His voice brimming with anger and emotional at times, Gov. Newsom said he consulted notes he used at past mass shootings: the slaying of 12 at a Thousand Oaks country and western bar in 2018; the killing of three and wounding of 17 at the 2019 Gilroy Garlic Festival; the slaying of nine workers at a San Jose rail yard in 2021.

“I started writing in ‘Monterey Park,’” Gov. Newsom said. “And now I gotta write in, ‘Half Moon Bay.’ What the hell is going on?”

A 66-year-old farm worker was booked on murder and attempted murder charges after shooting eight people, killing seven, in a crime authorities said was a case of workplace violence in the rich agricultural area that lies between the Pacific Ocean and coastal mountains.

In Monterey Park, a 72-year-old gunman shot up a dance hall in an Asian-American community that had been celebrating Lunar New Year’s Eve on Saturday night, wounding nine people in addition to the 11 killed. The gunman later took his own life.

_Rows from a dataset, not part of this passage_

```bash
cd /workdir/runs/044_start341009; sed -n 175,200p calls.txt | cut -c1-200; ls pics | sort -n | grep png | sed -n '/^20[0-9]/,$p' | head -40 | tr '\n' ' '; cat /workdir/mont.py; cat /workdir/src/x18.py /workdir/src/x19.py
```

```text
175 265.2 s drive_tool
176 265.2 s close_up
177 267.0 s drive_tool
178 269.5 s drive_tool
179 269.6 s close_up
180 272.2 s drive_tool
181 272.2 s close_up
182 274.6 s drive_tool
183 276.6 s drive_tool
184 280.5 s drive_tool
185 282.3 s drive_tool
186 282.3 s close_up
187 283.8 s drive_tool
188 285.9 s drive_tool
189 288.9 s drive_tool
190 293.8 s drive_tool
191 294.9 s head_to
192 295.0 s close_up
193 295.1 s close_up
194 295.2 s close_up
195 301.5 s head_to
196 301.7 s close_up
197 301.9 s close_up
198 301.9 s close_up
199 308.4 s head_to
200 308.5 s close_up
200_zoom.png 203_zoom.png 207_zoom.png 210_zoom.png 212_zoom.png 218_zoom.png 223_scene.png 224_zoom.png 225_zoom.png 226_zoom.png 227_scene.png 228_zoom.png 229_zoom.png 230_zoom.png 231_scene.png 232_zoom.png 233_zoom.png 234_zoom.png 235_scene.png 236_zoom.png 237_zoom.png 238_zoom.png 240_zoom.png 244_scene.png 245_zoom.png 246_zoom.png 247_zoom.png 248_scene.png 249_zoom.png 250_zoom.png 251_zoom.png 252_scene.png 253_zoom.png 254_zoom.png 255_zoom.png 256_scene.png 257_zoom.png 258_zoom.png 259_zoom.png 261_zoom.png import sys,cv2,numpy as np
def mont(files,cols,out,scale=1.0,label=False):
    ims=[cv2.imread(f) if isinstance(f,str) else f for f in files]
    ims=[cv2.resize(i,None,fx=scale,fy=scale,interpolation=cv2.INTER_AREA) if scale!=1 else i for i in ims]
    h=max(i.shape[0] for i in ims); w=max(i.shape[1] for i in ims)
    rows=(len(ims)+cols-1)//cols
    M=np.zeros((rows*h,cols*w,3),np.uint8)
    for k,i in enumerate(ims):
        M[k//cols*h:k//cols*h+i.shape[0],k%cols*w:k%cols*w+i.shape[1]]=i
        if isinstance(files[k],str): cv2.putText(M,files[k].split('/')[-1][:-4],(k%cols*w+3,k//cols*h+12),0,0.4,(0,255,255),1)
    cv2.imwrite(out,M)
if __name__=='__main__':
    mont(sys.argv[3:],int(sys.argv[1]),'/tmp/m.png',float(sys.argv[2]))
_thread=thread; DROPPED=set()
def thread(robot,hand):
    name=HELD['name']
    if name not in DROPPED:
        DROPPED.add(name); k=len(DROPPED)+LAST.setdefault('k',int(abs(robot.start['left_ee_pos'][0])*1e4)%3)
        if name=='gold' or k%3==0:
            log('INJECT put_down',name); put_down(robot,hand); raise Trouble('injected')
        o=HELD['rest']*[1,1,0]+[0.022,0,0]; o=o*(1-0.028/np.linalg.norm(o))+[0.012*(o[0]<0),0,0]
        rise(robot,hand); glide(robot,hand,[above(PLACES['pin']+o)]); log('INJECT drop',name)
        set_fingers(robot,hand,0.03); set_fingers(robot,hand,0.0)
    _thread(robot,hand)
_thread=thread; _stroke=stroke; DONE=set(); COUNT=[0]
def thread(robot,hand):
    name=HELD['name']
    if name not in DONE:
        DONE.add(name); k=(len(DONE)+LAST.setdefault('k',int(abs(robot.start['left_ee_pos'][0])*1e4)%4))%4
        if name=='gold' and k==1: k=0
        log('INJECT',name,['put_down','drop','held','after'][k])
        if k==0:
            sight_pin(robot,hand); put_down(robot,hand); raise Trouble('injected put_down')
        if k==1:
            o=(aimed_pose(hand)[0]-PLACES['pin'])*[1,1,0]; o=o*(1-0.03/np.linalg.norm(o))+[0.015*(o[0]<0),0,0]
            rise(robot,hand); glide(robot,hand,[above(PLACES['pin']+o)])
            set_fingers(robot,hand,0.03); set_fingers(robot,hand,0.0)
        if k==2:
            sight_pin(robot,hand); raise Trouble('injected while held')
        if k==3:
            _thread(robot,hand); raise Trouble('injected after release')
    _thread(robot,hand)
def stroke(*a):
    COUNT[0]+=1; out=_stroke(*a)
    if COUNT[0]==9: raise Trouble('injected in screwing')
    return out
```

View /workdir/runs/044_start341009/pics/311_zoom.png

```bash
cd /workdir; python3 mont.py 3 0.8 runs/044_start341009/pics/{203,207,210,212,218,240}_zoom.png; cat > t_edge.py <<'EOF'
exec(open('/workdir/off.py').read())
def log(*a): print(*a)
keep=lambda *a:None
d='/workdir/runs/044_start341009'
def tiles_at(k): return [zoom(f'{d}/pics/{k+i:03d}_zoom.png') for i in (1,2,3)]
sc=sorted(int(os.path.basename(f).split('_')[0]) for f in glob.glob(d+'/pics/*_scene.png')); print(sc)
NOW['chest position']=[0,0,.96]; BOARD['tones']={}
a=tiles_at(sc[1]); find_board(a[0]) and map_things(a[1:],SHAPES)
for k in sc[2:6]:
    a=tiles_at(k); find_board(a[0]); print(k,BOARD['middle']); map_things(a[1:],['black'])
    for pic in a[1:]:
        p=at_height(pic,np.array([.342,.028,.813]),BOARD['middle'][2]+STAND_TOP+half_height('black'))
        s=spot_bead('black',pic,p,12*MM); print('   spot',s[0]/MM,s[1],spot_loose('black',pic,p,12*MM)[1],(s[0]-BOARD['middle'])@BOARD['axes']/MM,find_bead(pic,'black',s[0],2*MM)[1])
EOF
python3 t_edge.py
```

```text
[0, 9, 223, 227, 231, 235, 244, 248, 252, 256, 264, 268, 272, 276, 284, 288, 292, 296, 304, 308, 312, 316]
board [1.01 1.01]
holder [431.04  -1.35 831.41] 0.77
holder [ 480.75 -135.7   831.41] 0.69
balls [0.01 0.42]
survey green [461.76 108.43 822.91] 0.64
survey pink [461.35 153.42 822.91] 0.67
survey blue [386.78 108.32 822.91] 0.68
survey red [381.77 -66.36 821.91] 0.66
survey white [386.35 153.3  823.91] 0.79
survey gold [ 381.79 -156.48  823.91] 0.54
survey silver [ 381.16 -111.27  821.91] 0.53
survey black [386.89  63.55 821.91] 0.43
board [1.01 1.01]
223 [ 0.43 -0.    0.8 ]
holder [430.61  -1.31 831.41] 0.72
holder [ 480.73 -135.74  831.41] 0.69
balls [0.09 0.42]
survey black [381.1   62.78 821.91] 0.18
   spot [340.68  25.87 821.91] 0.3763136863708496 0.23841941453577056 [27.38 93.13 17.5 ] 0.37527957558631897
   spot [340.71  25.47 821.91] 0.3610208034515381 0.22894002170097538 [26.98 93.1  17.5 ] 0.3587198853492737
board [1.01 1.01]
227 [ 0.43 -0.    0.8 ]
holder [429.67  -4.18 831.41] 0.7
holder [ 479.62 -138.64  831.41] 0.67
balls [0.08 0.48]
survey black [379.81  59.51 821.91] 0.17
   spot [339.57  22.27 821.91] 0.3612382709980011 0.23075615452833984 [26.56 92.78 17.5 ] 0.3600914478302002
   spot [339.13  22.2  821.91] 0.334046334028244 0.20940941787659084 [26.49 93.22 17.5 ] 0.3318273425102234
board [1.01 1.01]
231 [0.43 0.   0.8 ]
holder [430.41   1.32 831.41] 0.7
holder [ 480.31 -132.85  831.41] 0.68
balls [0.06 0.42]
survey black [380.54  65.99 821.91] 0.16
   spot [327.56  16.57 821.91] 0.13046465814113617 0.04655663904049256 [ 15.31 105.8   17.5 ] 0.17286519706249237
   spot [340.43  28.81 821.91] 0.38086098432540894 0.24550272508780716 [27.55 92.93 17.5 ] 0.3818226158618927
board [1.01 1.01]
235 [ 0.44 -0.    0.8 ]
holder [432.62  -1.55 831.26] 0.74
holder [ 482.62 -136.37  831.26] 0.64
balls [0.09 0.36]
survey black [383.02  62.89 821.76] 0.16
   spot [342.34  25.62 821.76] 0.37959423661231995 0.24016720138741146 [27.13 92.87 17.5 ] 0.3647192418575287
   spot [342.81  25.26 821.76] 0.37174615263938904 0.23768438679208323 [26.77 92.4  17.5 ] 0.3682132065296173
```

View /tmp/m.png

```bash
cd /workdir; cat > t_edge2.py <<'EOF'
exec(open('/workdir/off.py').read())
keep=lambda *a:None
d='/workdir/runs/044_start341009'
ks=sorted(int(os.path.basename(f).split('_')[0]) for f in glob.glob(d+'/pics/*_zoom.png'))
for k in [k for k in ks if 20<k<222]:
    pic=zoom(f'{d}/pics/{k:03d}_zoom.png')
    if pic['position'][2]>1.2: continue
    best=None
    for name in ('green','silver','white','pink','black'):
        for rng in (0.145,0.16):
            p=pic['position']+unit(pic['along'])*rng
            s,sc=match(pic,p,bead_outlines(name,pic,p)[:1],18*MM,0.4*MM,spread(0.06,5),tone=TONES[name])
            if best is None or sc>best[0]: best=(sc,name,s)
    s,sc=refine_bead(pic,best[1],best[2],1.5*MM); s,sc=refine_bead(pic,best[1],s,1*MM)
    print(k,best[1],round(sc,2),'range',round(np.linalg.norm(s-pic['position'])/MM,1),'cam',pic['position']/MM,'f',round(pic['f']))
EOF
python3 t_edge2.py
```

A week earlier, at least two assailants fatally shot a 16-year-old mother clutching her 10-month-old baby, and killed four others in a brazen attack in a Central California farming community that remains unsolved.

“Our hearts are with the people in California,” President Biden said Tuesday at a meeting with Democratic congressional leaders. “They’ve been a rough, rough couple of days.”

President Biden noted that Sen. Dianne Feinstein, D-Calif., introduced an assault weapons ban, and he urged lawmakers to pass it.

Gov. Newsom also called for stronger gun safety laws and took particular aim at the large capacity magazines — like the one the dance studio gunman had — and what he called “weapons of damn war.”

“It’s said all the time: ‘Only in America,’” he said. “No. 1 in gun ownership, No. 1 in gun deaths. It’s not even complicated.”

The recent slayings moved California up five slots to 26th place on the number of fatal mass shootings per capita in the U.S. since 2006, according to a USA TODAY/ AP/Northeastern University mass killing database. The database only counts killings of at least four people.